800,000 Displaced in Ukraine as Donors Increase Aid

Dopomoga Dnipra assists IDP families at its center in Dnipropetrovsk
Maria (full name withheld) and her young daughter were forced to leave their home in Horlivka. Despite the difficulty of displacement, Maria was impressed with the reception in Dnipropetrovsk and now volunteers at the center.
Roman Woronowycz, USAID
Government and civil society strengthen response to growing crisis
“As volunteers, we want to serve not only as a driving force in displacement crisis response in collaboration with donors, but also as a key adviser to the state to help it better manage the IDP crisis and deliver services.”

Feb. 2015As Ukrainians continue to flee the conflict zone in the eastern region of the country, internally displaced persons (IDPs) are receiving critical assistance as NGOs and government ramp up efforts to meet their increasing needs.

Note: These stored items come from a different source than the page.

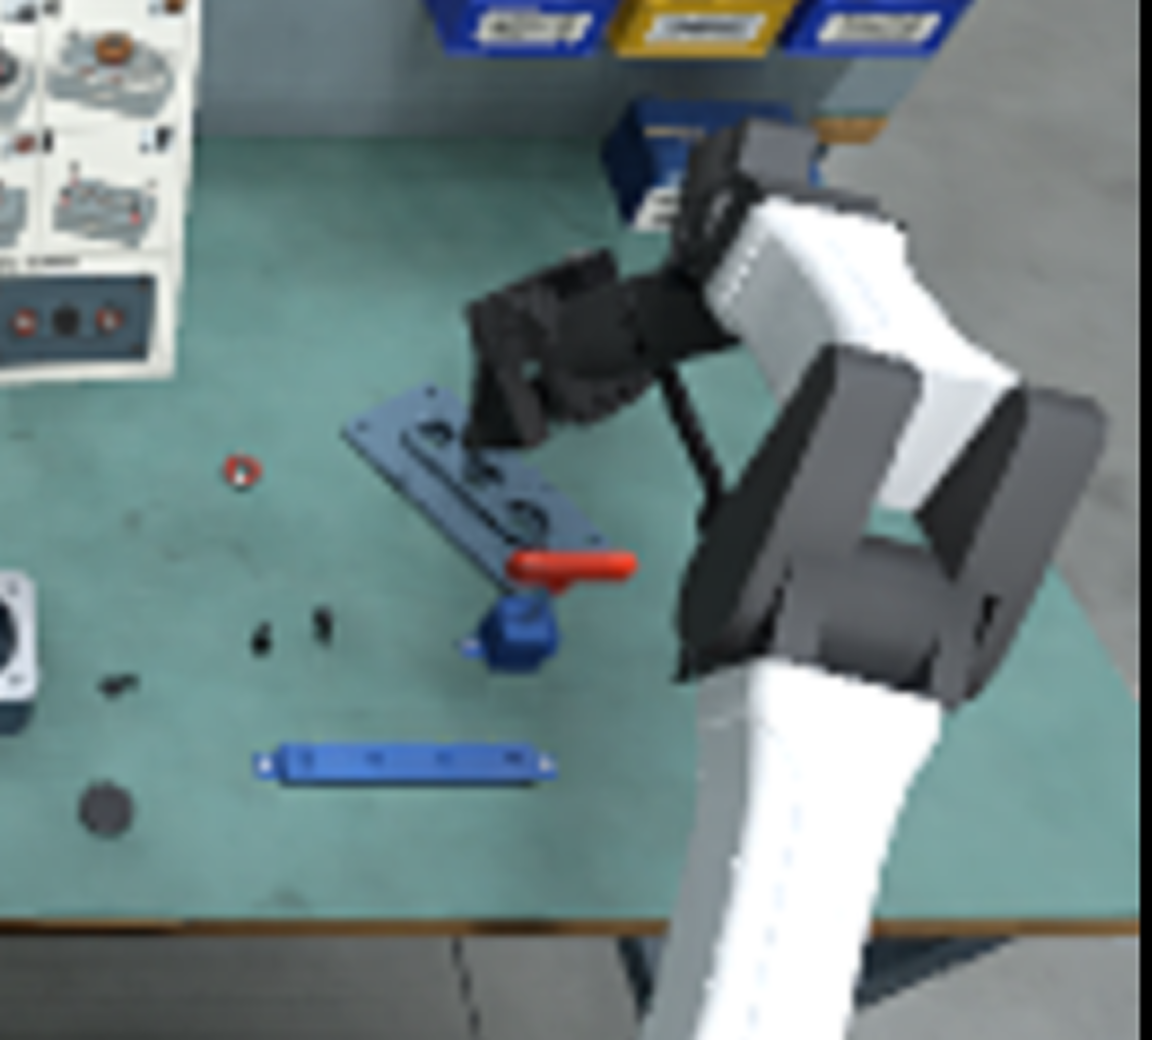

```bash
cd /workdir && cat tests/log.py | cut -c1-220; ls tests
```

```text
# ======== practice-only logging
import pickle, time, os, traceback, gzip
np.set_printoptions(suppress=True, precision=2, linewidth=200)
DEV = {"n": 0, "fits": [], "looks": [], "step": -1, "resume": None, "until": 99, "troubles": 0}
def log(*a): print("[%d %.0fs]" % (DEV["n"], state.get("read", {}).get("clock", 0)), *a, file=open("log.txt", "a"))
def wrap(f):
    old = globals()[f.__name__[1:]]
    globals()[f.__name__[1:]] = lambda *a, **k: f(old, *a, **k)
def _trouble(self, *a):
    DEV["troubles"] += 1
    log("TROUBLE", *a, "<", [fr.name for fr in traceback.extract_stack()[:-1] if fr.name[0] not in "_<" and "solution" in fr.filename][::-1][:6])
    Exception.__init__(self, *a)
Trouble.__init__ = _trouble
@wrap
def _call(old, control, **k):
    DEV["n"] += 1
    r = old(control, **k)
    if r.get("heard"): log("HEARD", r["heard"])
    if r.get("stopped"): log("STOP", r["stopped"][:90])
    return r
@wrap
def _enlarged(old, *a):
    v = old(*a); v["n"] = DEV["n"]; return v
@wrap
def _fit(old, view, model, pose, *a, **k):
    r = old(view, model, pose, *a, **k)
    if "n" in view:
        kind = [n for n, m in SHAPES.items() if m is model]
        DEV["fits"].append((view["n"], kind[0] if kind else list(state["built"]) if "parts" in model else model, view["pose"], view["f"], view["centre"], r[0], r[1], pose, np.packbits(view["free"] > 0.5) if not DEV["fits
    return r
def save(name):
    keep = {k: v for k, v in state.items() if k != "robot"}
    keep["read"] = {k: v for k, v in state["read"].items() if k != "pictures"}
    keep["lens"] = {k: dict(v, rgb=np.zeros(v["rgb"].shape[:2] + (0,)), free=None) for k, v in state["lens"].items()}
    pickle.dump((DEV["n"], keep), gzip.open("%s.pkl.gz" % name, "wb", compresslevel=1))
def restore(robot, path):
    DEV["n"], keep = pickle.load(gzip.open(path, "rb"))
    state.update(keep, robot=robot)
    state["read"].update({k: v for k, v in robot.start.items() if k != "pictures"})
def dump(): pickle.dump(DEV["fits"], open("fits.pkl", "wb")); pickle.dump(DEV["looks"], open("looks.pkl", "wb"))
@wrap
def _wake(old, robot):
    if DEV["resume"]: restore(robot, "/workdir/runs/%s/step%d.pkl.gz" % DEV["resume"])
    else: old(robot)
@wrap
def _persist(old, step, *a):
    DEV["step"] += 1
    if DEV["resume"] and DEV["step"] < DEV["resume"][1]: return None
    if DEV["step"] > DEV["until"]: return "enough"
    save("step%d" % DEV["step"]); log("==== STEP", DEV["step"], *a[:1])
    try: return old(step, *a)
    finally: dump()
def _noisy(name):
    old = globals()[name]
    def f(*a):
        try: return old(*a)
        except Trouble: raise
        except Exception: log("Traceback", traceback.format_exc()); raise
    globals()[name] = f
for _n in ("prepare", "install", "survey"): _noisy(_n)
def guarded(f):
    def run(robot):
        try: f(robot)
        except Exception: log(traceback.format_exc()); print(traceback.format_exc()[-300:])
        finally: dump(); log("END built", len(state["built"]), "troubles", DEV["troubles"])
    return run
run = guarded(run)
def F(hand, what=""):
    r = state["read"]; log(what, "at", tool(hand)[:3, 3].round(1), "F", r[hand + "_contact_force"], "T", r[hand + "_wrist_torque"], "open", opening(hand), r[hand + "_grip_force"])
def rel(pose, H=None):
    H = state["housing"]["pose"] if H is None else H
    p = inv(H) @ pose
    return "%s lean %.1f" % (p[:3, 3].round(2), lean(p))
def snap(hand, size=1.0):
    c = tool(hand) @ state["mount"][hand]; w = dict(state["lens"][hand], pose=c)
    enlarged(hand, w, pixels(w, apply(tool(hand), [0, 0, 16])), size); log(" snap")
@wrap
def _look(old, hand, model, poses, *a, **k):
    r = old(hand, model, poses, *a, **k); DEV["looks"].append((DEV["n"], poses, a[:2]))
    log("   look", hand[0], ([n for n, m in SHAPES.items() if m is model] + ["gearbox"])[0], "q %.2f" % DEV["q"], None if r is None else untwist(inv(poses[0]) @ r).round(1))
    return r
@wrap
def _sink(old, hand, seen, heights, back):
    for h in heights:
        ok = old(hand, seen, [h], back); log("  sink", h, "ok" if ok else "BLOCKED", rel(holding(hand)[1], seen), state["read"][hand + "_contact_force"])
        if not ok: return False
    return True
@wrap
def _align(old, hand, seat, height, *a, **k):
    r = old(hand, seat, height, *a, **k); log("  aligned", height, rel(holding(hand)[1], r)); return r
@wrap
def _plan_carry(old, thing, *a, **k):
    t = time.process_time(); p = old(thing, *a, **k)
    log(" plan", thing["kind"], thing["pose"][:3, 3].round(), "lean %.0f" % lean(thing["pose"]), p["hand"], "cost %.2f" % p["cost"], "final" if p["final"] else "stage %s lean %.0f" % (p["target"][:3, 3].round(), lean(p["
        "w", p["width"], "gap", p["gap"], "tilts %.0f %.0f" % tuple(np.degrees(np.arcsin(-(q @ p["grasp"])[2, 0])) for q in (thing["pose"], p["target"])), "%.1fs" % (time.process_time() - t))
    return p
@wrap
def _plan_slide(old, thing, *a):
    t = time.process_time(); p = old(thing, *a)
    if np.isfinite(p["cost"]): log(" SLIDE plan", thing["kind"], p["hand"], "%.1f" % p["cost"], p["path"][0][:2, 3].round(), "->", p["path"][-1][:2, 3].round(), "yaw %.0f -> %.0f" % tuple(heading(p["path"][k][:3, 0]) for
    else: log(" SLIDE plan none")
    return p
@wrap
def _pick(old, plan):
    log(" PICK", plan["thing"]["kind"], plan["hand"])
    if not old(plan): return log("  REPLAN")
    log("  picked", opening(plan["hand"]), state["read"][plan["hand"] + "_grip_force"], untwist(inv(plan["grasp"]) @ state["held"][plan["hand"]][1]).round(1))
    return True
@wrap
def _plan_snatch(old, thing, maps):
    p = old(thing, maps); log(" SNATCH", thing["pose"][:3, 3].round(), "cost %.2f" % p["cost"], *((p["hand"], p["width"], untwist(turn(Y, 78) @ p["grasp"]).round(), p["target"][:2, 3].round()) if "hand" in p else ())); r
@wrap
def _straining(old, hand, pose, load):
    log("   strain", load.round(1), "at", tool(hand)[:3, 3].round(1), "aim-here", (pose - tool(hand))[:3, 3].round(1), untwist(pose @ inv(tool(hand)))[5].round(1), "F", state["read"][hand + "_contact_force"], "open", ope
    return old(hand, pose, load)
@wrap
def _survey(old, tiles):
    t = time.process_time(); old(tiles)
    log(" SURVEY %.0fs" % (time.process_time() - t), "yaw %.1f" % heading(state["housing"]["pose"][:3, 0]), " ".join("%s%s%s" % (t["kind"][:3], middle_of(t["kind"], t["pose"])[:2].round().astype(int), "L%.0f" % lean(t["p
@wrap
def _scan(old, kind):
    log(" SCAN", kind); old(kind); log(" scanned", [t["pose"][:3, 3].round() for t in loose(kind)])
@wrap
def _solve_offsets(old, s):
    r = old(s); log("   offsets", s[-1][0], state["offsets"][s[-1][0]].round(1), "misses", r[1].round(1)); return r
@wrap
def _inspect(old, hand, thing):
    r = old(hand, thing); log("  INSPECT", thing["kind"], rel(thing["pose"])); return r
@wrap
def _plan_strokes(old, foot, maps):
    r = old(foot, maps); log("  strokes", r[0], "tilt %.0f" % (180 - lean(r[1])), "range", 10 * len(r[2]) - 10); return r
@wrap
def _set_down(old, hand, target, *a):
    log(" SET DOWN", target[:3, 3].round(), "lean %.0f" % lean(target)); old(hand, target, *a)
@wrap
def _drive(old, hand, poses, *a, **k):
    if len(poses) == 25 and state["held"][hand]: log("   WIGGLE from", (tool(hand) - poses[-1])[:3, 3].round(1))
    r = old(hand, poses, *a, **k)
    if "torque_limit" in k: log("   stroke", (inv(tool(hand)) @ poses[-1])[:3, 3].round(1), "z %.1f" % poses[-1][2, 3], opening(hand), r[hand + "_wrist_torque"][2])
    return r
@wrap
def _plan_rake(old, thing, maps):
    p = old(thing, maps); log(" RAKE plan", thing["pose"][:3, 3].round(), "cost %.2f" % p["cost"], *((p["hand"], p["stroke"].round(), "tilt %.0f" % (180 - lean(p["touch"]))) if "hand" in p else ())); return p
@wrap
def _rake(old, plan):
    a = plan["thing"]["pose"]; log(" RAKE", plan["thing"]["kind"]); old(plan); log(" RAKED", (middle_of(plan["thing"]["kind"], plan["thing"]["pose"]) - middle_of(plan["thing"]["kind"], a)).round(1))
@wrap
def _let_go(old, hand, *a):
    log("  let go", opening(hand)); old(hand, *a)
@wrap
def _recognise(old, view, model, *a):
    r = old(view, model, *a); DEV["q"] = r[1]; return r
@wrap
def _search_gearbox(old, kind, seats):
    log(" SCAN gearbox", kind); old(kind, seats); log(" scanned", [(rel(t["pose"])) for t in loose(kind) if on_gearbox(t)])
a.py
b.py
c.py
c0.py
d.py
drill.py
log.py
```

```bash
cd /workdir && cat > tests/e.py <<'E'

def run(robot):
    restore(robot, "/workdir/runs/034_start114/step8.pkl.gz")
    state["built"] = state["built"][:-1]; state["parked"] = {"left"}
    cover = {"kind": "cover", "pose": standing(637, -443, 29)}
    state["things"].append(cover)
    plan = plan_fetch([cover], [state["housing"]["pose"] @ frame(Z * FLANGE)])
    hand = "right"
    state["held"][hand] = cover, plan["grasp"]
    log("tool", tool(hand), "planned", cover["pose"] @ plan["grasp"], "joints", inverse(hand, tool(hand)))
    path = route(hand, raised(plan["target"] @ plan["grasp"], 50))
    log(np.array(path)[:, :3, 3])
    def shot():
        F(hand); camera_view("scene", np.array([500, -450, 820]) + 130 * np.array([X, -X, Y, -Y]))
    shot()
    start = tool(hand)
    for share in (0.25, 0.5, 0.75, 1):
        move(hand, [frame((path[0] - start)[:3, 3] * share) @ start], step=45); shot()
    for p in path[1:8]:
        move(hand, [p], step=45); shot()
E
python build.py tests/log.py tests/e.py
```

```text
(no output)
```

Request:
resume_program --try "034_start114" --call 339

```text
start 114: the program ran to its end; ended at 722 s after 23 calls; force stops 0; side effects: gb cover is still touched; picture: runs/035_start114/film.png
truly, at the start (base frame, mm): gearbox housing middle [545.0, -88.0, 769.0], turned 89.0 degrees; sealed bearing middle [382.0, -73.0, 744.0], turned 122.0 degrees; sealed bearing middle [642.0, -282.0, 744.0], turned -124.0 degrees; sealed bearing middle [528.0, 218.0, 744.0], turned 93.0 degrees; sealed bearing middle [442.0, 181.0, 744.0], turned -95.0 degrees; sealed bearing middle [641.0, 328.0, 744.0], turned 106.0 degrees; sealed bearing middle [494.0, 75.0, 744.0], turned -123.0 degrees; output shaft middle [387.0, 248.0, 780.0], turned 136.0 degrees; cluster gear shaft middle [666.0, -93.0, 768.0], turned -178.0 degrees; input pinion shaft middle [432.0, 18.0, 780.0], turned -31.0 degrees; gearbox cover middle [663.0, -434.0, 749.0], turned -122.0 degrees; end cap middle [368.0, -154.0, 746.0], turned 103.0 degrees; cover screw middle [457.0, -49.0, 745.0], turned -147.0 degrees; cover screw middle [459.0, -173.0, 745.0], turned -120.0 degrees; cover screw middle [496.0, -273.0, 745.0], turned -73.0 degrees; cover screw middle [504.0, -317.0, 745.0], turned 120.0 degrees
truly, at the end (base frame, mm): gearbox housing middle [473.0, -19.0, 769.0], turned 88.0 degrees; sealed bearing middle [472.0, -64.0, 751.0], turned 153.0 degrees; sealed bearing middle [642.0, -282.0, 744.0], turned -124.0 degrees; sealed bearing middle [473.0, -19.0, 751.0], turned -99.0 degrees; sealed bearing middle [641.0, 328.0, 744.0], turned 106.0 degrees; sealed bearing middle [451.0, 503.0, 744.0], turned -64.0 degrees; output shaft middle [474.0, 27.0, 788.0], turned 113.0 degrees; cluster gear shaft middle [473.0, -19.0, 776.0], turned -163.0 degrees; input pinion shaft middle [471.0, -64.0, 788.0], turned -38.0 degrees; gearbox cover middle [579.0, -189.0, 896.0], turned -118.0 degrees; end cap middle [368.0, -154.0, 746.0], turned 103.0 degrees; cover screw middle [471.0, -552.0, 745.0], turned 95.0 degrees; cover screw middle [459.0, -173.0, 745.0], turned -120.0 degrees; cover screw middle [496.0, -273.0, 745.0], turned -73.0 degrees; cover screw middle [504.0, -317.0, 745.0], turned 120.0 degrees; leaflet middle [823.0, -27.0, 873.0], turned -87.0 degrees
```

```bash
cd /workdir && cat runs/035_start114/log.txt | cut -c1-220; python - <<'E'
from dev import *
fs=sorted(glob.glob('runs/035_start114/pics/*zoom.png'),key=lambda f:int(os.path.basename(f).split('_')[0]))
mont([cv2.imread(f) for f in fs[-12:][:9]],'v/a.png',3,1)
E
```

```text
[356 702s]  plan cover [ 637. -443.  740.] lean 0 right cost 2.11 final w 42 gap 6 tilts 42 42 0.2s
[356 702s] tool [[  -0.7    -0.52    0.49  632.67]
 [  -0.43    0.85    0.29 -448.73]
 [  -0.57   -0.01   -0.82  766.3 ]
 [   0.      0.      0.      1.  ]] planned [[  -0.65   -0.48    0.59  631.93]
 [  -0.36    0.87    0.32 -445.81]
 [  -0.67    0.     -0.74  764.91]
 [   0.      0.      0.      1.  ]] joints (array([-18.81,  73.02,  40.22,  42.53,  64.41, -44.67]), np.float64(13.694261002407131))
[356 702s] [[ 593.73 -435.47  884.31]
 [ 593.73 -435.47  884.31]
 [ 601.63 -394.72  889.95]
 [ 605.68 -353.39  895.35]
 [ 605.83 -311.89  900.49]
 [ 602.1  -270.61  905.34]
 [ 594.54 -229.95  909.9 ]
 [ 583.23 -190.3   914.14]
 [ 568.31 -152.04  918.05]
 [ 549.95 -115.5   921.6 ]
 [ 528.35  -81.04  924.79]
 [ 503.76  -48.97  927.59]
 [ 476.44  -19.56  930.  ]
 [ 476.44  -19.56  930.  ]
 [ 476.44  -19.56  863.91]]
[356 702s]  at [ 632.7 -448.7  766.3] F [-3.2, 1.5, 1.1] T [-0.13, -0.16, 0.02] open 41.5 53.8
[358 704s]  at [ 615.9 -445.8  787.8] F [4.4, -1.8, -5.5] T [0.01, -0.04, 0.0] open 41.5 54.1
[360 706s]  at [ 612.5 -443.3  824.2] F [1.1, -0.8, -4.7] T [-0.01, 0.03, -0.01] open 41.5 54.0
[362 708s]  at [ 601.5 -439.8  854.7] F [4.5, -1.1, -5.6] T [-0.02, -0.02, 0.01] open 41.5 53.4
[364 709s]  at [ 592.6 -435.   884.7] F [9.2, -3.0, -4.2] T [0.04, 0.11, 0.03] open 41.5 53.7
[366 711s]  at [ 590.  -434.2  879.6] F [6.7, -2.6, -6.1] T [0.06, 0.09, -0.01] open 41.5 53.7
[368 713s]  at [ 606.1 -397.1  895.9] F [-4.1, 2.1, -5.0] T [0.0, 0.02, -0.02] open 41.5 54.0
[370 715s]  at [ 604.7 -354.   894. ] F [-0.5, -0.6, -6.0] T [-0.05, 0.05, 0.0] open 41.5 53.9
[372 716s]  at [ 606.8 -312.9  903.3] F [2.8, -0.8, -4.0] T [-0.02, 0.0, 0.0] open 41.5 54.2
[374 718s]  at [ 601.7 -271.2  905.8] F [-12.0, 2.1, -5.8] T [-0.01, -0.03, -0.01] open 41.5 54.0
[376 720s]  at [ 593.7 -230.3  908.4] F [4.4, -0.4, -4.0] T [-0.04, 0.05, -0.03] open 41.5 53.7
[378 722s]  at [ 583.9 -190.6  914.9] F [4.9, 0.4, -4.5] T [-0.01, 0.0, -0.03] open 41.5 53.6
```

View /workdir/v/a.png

USAID’s Office of Transition Initiatives (OTI) is supporting government and volunteer-led initiatives that address the mounting crisis. USAID began working in eastern Ukraine in July 2014 and quickly prioritized Dnipropetrovsk oblast due to its proximity to the clashes between Ukrainian forces and Russian-supported separatists and the rapidly growing number of IDPs.

Since the early days of the conflict in summer 2014, volunteer-led NGO Dopomoga Dnipra has provided shelter, food and other assistance to vulnerable IDP families at its center in Dnipropetrovsk. By September 2014, the center found it increasingly difficult to meet the challenges faced by IDPs and the host communities. Operating in a run-down former dormitory for railway workers, the center was facing growing exhaustion among volunteers and rising tensions.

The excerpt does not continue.